Это и был начальник Центророзыска республики Фома Васильевич Ермаш.
Архимандриту Димитрию Ермаш бы не понравился. От всего облика этого человека - от его походки, жестов, манеры говорить, слушать - исходила уверенность. А Александр Викентьевич не любил людей, которые слишком уверенно шагают по жизни. В этом, как, впрочем, и во многом другом, мы с ним расходились.
- Косачевский? - спросил Ермаш у Липовецкого и кивнул в мою сторону.
- Косачевский, - буркнул Зигмунд, не отрывая глаз от тарелки. Он терпеть не мог во время еды никаких разговоров. - Ты же небось уже все знаешь.
- Знаю, - подтвердил Ермаш, - мне Рычалов говорил. Ну, будем знакомы.
Он протянул мне руку.
- А ты вовремя воскрес из мертвых. Хочу с тобой поговорить об "Алмазном фонде". Не возражаете, если переберусь к вам?
Не дожидаясь ответа - кажется, Ермаш исходил из того, что его присутствию всегда и все должны быть рады, - он перенес свою тарелку с супом на наш столик.
Во время еды я несколько раз ловил на себе его изучающий взгляд.
После обеда он пригласил меня к себе.
- Если не возражаешь, давай потолкуем. - И точно так же, не дожидаясь ответа, поднялся из-за стола.
Мы отдали свои пустые тарелки судомойке, которая тут же опустила их в серебряную лохань с горячей водой, и поднялись к Ермашу.
Он жил двумя этажами выше.
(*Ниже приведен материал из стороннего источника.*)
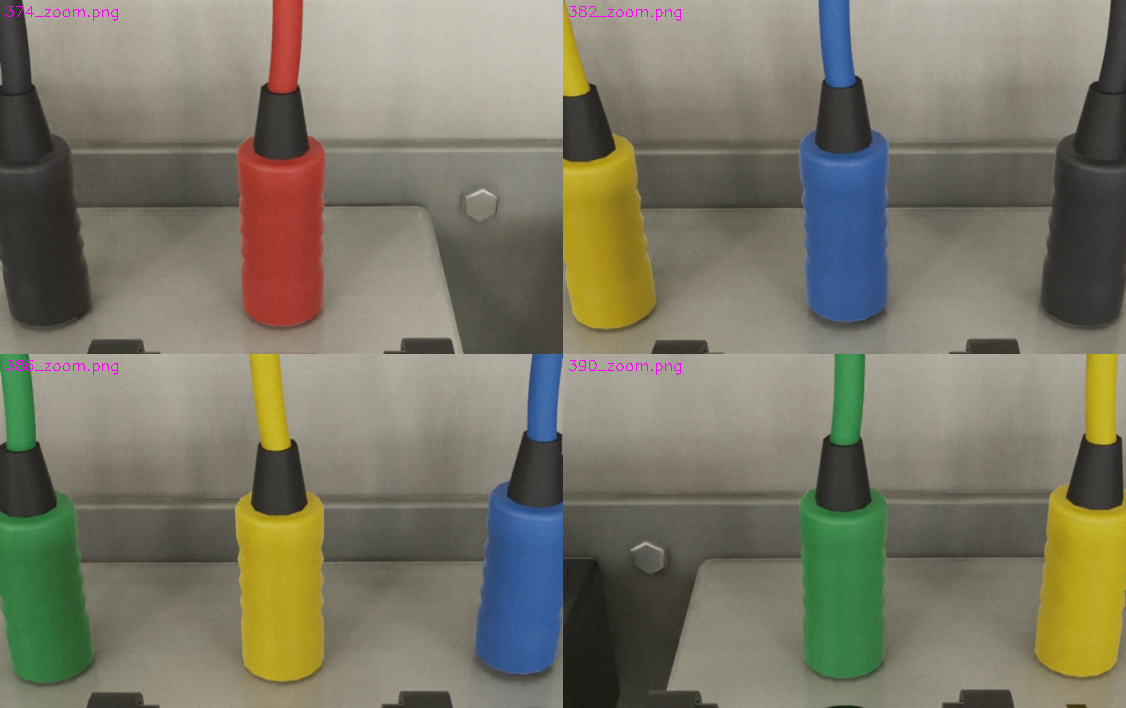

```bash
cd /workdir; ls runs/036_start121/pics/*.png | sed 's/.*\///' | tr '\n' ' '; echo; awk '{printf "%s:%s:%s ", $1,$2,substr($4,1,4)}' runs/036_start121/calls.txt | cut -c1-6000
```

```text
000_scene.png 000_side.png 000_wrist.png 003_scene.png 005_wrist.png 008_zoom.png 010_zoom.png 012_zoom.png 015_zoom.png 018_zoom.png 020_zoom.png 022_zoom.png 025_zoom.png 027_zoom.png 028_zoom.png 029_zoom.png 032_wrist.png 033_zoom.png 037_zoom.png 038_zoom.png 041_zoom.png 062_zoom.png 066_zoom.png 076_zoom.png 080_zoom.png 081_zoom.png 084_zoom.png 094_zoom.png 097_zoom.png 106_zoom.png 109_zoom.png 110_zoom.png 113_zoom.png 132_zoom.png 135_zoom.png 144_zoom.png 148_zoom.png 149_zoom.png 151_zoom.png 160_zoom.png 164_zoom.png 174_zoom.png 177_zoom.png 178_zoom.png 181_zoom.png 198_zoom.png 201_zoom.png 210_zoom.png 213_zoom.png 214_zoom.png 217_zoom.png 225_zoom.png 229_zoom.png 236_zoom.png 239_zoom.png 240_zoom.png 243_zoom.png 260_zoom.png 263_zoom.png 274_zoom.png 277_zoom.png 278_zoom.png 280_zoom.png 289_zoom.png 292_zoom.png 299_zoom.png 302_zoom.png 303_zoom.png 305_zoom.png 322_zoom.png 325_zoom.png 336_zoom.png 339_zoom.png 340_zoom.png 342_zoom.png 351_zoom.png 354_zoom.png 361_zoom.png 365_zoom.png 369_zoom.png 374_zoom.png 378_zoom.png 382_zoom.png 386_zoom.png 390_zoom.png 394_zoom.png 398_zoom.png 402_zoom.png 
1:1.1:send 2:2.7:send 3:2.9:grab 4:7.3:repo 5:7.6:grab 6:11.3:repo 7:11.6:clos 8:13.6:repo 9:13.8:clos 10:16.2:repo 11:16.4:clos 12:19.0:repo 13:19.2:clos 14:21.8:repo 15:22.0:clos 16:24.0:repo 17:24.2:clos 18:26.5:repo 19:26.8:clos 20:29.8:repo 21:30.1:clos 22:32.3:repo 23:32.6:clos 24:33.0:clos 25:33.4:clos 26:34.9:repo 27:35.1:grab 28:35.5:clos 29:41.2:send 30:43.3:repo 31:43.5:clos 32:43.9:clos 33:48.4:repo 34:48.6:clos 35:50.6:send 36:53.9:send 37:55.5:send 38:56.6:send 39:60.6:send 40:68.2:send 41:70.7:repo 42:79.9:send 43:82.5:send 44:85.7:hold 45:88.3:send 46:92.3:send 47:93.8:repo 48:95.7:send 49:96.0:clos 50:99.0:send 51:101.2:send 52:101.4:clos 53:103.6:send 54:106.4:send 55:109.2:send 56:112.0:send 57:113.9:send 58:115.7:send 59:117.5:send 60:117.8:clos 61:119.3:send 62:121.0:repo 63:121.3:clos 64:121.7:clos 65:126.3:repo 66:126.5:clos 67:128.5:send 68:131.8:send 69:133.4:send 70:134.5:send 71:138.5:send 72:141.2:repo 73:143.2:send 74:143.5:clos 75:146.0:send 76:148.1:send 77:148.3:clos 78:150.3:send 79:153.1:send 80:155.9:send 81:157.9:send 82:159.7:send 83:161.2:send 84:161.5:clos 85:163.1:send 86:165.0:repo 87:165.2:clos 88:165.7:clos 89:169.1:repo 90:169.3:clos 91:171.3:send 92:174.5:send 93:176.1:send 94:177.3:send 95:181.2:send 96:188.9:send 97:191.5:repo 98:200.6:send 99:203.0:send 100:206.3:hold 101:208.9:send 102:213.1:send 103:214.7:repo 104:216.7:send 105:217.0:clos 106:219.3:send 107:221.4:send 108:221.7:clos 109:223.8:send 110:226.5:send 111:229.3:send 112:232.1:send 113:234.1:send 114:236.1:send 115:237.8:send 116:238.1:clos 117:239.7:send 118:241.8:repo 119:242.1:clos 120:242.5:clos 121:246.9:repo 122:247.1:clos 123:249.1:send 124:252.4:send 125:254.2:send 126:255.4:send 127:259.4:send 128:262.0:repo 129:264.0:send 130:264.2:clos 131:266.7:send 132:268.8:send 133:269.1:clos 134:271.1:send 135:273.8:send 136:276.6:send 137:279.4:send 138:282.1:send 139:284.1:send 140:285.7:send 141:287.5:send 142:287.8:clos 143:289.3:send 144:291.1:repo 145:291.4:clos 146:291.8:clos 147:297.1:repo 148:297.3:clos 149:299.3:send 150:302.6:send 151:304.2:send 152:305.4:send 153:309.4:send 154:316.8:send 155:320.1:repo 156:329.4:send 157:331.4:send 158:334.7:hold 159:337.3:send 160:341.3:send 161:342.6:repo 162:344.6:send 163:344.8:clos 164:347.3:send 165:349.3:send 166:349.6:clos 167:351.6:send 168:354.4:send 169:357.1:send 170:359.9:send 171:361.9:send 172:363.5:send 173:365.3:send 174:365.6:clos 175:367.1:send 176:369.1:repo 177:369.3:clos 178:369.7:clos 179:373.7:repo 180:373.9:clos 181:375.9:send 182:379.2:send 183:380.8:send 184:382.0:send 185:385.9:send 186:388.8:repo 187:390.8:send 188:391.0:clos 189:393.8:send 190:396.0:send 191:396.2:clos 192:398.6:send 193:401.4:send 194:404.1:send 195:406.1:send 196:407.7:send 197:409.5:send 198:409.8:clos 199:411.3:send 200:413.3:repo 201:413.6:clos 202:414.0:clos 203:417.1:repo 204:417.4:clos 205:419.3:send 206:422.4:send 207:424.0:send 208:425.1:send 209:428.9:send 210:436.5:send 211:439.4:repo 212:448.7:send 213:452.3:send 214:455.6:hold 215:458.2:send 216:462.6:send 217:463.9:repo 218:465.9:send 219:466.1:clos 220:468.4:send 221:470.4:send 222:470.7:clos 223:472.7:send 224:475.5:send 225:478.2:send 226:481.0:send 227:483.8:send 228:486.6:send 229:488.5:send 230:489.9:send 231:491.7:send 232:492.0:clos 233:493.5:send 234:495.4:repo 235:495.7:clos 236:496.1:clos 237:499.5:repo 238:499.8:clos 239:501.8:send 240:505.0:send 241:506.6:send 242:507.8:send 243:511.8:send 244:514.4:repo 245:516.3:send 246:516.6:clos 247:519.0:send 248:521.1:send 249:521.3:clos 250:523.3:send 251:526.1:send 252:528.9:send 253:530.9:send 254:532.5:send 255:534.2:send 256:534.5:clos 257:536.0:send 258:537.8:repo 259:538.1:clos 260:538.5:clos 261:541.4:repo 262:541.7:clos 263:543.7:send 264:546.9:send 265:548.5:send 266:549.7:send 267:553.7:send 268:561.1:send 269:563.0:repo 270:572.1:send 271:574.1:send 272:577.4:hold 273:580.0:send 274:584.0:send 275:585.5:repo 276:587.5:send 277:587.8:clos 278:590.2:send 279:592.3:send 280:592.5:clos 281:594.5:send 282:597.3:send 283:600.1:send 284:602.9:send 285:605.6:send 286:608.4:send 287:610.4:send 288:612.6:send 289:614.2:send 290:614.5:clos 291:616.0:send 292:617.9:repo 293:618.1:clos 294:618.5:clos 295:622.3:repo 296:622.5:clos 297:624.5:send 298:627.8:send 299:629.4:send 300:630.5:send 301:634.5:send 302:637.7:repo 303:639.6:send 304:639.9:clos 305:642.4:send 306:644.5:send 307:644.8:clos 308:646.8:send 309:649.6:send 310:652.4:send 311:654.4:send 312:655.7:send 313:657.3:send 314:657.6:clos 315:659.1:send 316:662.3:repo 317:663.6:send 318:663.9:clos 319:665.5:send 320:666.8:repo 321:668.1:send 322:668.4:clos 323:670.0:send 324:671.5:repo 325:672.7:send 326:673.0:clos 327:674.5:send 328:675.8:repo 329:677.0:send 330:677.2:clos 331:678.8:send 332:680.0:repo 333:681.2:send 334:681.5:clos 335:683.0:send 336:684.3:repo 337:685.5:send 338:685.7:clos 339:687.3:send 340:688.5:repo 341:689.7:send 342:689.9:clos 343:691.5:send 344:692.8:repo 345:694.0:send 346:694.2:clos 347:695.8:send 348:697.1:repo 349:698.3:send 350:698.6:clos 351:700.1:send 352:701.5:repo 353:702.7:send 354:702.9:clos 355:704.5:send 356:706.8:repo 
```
Через всю его комнату была протянута веревка. На ней сушилось выстиранное белье.
- Холостой?
- Как видишь. Только верней будет сказать - вдовец. С восемнадцатого вдовствую. Когда Пермь сдавали, жена брюхатой была... Ну и осталась по недомыслию бабьему... Вот так.
Как я имел возможность убедиться, Ермаш досконально изучил все материалы дознания не только по "Алмазному фонду", но и по патриаршей ризнице. Он хорошо ориентировался во всех эпизодах дела, помнил фамилии свидетелей, названия драгоценностей и даже даты.
Он рассчитывал получить от меня сведения, которые по каким-либо причинам не были зафиксированы в документах. Но тут его ждало разочарование. Ничего, кроме алапаевской истории, я ему рассказать не мог. А деятельности брата Василия Мессмера в Алапаевске Ермаш особого значения не придал.
- С Афанасием, понятно, попытаемся раскрутить. Но я не очень-то верю, что через него мы на что-нибудь выйдем.
- Недаром же тебя Фомой окрестили, - пошутил я.
Ермаш лениво улыбнулся:
- Фома неверующий? Это ты в точку... А с чего его так прозвали? Когда-то в церковноприходском учил, да запамятовал.
- Никак не хотел поверить в воскресение Христа, покуда своими собственными руками его раны не ощупал.
- Вот-вот, - кивнул Ермаш. - Так нам и толковали. А ведь правильный был апостол. Ежели все своими руками пощупаешь, не ошибешься.
Я спросил, что послужило поводом к возобновлению дела.
- Про Кустаря небось слышал? Вот от него все и пошло.
Кустарь была кличка Федора Перхотина, происходившего из крестьян Жиздринского уезда Калужской губернии.
До семнадцатого года Перхотин занимался ложкарным промыслом, то есть делал и продавал в Москве деревянные ложки. А после Февральской революции освоил более рискованную, но зато и более выгодную профессию налетчика.
Среди московских бандитов того времени Кустарь занимал довольно скромное положение. Куда ему было до таких прославленных знаменитостей, как Сашка Семинарист, Яков Кошельков, Сабан или Мишка Чума!